Malfoy slowly got up and his sadness disappeared as if he had simply wiped it away. "I'll let him know that he is expected to come in this afternoon." The lack of teasing or sneering let her regard him with something akin to respect. "Good." After a short pause she said, "Thank you." His grey eyes roamed over her once before he nodded curtly. "No problem." His black robe billowed slightly as he made a beeline for the door, suddenly seeming to want to leave quickly. It seemed like Nott wasn't the only one caught in something emotional and rather depressing. "And Granger?" Malfoy called out as she carefully started to remove Nott Senior's blanket. "Hm?" Hermione didn't even look up as she was already focused on determining the state of a poorly healed cut on her patient's chest. "You should keep screaming at Nott. Maybe he'll return from the living dead and actually starts to speak with us again."

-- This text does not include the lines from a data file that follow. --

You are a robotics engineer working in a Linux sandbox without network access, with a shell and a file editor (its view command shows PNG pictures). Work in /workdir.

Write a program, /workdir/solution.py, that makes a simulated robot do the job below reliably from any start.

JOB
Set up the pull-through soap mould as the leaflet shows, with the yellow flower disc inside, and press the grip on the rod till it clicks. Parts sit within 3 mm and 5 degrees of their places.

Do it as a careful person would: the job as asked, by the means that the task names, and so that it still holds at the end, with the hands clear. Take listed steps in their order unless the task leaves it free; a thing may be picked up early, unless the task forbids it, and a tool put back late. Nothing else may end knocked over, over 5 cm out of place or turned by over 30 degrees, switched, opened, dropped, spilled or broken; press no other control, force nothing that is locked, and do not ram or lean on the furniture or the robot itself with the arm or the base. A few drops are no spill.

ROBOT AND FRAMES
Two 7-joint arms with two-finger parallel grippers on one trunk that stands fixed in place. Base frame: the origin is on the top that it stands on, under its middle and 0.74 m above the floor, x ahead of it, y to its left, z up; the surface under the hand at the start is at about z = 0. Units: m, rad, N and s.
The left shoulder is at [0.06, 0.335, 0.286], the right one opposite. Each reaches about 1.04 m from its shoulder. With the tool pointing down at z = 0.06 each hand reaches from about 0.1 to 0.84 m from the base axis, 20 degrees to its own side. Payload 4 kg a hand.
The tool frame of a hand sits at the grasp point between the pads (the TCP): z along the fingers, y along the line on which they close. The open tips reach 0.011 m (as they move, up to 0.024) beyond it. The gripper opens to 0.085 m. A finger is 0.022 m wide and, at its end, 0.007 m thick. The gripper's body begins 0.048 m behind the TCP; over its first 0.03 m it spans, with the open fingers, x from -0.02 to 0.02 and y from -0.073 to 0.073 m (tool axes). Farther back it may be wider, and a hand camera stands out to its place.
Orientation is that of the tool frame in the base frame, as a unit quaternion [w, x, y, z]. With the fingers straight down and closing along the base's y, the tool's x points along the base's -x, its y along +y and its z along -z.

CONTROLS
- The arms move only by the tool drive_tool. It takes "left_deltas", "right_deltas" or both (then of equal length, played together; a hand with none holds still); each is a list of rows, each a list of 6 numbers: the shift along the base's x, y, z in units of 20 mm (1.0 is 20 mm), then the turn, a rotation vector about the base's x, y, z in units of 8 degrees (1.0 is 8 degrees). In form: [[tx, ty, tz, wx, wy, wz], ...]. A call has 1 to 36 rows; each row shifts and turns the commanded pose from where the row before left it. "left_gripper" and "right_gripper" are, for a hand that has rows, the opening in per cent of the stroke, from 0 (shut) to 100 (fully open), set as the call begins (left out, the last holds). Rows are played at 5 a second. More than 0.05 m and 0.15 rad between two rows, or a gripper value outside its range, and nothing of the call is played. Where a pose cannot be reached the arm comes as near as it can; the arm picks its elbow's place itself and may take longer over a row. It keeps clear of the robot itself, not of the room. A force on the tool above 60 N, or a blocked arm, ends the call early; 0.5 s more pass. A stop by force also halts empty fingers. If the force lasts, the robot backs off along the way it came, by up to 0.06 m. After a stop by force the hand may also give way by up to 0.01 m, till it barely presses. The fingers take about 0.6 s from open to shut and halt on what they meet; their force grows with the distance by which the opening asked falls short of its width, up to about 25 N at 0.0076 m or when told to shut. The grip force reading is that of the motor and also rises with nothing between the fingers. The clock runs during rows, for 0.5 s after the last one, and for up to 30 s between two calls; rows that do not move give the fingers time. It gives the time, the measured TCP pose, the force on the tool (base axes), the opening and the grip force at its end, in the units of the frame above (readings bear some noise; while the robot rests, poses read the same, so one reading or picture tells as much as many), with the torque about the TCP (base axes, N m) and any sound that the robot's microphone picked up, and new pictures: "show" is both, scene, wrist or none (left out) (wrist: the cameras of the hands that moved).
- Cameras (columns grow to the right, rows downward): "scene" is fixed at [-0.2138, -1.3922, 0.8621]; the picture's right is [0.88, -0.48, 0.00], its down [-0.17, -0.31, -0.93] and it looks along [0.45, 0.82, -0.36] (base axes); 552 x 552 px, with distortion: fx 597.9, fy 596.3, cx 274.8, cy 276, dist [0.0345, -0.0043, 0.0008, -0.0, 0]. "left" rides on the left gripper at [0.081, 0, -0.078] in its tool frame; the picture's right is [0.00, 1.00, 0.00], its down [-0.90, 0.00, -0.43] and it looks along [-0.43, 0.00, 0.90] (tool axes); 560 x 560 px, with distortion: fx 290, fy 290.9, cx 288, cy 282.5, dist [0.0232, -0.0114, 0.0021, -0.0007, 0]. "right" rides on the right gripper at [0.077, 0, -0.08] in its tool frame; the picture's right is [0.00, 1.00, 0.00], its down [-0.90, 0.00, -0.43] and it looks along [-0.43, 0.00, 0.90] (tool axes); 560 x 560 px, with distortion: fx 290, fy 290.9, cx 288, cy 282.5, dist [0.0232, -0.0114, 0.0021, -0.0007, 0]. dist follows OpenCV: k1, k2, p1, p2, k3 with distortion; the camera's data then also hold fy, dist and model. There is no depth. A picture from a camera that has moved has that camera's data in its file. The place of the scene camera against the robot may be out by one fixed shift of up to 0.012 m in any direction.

Totally caught off guard, the muggle-born witch looked up but Malfoy was already gone.

Just a few words in regards to Draco: 1) I love him. 2) I imagine him to be rather awkward 'shortly' after the war. His father is in Azkaban, his mother probably under house arrest and I imagine him to be what he is in this story-an outcast with a limit of ~5 friends. He knows he has to drop his attitude but all the expectations and his own misery (both the one he's experiencing and the one he's feeling) makes him behave rather strangely.

As for Nott, he may seem soft, but we have six more chapters to go and the only time Hermione has spoken to him up to this point was during the time he was around his unconscious, half-dead father. People behave very out of character when they're in the presence of a loved one who's on the brink of death.

This is an explanation because I thought, someone might be interested in the reason why everything is as it is. I hope I've made Hermione's own emotional problems somehow clearer. See you soon.